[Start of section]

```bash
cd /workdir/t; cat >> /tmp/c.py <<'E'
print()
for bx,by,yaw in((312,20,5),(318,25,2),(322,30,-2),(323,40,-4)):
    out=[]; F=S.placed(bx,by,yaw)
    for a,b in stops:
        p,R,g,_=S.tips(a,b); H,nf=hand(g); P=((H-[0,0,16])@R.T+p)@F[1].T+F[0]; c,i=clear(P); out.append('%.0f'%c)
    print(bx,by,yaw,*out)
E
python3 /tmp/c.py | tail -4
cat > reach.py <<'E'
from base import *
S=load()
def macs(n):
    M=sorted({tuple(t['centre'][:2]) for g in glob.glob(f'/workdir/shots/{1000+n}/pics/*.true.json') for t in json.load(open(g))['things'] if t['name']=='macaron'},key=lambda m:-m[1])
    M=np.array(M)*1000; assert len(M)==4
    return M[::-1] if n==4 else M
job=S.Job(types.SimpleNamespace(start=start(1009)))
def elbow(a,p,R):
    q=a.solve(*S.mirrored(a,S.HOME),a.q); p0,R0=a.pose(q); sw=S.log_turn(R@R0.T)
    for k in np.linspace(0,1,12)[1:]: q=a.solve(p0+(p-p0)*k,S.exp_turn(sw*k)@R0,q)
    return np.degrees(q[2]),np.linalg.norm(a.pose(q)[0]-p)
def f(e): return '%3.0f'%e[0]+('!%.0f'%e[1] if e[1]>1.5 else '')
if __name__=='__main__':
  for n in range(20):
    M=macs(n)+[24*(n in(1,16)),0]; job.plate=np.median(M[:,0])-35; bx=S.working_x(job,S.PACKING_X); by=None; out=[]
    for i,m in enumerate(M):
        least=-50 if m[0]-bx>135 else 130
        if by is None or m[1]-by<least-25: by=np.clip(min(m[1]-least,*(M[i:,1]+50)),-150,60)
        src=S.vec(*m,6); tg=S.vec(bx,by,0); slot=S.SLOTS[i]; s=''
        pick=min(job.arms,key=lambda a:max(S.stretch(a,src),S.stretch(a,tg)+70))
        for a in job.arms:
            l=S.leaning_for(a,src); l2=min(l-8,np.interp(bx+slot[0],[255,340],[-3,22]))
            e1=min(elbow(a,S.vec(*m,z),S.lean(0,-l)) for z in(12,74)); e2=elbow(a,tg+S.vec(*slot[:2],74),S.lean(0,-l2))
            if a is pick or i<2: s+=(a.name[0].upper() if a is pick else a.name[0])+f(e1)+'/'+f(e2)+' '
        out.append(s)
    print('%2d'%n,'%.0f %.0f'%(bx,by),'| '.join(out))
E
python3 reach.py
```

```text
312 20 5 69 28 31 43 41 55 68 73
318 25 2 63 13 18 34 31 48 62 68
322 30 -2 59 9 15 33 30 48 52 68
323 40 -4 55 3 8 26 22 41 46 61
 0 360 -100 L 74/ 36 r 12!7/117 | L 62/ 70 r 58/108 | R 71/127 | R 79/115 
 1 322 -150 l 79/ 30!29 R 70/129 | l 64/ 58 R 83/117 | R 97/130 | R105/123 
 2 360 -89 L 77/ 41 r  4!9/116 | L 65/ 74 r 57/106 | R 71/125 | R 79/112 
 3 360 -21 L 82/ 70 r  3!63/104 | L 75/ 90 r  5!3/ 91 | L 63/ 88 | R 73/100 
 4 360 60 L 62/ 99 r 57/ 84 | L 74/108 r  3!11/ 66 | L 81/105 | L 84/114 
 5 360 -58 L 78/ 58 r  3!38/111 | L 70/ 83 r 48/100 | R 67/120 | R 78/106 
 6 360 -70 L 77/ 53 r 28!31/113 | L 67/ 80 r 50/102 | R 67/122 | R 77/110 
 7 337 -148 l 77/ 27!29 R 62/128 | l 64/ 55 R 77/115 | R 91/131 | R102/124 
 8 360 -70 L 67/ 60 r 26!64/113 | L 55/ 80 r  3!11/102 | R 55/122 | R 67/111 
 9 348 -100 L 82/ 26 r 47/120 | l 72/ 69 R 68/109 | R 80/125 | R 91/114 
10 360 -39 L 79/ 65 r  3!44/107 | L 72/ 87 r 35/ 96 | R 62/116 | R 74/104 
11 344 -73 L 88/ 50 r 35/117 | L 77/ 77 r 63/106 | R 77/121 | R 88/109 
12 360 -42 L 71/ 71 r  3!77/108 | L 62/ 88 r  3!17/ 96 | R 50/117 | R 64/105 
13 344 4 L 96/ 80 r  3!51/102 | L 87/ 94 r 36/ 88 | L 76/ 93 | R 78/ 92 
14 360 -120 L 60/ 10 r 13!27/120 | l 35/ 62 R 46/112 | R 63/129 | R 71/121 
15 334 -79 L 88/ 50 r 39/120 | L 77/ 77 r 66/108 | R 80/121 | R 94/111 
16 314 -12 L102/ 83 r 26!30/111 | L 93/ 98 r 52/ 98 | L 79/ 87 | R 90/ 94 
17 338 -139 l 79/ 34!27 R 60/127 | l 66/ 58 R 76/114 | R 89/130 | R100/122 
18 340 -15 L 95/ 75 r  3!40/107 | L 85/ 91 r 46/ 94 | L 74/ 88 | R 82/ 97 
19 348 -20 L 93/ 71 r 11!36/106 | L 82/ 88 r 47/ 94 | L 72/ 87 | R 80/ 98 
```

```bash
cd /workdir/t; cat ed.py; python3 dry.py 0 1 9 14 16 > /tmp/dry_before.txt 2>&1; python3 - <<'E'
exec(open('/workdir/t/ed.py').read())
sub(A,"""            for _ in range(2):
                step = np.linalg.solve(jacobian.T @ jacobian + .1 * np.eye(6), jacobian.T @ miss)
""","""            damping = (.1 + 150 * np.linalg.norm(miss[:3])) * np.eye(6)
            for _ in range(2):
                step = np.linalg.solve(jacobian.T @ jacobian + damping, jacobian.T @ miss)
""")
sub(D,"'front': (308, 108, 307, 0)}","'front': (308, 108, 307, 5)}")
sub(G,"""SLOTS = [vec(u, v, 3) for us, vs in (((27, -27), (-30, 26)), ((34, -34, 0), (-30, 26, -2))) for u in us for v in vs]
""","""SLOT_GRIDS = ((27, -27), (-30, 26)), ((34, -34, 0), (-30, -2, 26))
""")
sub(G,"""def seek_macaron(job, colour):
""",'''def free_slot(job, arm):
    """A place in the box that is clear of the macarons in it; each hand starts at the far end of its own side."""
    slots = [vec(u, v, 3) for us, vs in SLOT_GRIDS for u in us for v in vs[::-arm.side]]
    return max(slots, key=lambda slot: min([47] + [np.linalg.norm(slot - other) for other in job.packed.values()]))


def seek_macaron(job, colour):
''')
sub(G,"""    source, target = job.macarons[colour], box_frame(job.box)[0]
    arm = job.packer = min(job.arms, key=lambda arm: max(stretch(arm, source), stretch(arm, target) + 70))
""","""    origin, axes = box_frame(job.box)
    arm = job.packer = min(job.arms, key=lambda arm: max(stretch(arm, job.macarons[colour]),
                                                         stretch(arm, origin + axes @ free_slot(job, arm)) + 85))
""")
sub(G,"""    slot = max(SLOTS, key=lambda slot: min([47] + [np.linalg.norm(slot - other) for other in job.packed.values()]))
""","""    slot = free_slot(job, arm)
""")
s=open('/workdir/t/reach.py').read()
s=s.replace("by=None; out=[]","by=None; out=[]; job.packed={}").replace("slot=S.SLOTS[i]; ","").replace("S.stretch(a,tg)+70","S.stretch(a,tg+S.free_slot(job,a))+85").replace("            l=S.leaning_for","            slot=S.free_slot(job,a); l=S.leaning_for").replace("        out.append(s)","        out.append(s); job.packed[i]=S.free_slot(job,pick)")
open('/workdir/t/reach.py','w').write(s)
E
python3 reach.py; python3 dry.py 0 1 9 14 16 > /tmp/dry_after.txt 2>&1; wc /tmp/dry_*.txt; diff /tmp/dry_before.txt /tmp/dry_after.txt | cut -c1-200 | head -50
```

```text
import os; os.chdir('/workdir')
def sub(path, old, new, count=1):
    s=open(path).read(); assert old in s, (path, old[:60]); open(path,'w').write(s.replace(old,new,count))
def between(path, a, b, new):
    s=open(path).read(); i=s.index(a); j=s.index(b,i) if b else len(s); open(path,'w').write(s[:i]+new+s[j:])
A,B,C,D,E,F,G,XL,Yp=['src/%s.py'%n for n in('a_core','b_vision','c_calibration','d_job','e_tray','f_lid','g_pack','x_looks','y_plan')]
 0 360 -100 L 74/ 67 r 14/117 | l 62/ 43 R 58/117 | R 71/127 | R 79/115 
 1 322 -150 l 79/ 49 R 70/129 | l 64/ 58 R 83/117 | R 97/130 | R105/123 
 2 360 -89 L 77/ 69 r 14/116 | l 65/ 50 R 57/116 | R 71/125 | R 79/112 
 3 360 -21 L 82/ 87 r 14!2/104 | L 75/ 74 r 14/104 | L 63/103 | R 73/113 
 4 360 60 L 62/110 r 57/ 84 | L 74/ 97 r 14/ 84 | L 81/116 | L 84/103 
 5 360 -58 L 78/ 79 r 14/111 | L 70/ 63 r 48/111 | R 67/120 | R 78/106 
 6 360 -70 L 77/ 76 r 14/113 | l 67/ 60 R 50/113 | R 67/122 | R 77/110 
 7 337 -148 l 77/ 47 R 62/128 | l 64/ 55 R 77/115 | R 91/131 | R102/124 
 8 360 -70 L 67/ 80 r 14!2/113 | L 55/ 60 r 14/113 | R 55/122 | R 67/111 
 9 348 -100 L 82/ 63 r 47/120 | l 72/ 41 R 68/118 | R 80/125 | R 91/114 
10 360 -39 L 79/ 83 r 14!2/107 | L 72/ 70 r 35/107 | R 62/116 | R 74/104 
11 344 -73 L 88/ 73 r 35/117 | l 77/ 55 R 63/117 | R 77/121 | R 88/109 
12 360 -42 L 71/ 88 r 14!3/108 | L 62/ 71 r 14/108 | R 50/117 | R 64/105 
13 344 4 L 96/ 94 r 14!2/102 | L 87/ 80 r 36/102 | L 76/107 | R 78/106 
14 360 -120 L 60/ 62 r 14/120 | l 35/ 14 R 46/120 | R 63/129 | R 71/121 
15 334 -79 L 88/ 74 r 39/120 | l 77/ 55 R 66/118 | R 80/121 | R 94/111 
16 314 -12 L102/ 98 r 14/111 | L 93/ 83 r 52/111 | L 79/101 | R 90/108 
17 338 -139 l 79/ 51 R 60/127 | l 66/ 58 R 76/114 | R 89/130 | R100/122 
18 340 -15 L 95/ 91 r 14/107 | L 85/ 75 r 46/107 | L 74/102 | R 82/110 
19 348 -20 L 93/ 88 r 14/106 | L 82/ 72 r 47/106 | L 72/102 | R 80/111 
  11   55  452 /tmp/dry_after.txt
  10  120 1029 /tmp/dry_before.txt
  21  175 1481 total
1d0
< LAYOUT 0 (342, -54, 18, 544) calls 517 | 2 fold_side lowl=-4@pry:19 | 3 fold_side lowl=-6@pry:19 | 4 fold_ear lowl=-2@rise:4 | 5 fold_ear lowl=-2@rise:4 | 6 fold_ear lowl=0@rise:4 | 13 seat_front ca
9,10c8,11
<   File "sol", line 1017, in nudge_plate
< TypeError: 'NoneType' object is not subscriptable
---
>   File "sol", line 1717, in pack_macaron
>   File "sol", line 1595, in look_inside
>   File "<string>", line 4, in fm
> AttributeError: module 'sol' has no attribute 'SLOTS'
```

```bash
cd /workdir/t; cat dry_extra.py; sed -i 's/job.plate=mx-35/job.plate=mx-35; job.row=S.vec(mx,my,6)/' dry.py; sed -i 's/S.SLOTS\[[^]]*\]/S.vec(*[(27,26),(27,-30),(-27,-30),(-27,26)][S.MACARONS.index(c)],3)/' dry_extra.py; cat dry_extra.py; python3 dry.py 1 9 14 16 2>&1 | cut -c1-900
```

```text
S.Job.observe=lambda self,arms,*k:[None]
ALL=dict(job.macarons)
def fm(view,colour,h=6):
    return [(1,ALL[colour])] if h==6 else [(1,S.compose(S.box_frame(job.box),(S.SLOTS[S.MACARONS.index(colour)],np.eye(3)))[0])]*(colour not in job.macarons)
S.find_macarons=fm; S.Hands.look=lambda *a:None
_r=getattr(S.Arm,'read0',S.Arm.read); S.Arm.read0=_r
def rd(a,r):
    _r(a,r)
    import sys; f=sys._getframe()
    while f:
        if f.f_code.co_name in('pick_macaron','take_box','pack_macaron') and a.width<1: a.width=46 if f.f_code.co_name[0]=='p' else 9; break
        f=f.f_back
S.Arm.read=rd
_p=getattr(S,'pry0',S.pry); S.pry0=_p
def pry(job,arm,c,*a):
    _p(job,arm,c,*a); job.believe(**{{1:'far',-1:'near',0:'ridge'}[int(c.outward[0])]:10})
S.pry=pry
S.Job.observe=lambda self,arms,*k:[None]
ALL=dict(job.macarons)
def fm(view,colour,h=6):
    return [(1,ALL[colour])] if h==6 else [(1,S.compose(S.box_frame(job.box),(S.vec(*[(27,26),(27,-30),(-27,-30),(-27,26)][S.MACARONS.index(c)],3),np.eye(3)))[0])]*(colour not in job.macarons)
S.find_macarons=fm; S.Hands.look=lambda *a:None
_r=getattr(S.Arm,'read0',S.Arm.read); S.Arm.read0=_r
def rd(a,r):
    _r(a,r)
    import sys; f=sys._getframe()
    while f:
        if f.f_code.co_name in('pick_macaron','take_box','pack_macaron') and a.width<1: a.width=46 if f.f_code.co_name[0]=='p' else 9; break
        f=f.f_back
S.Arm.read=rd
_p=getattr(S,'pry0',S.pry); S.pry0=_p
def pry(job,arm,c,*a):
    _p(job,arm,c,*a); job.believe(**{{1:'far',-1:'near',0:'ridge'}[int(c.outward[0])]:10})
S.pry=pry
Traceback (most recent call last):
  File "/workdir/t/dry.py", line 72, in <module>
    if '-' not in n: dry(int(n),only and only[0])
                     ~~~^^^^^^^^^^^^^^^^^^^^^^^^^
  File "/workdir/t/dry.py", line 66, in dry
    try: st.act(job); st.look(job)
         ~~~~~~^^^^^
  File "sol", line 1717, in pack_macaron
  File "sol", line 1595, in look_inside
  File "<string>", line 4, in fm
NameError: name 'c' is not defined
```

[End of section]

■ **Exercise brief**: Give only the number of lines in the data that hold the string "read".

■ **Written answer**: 8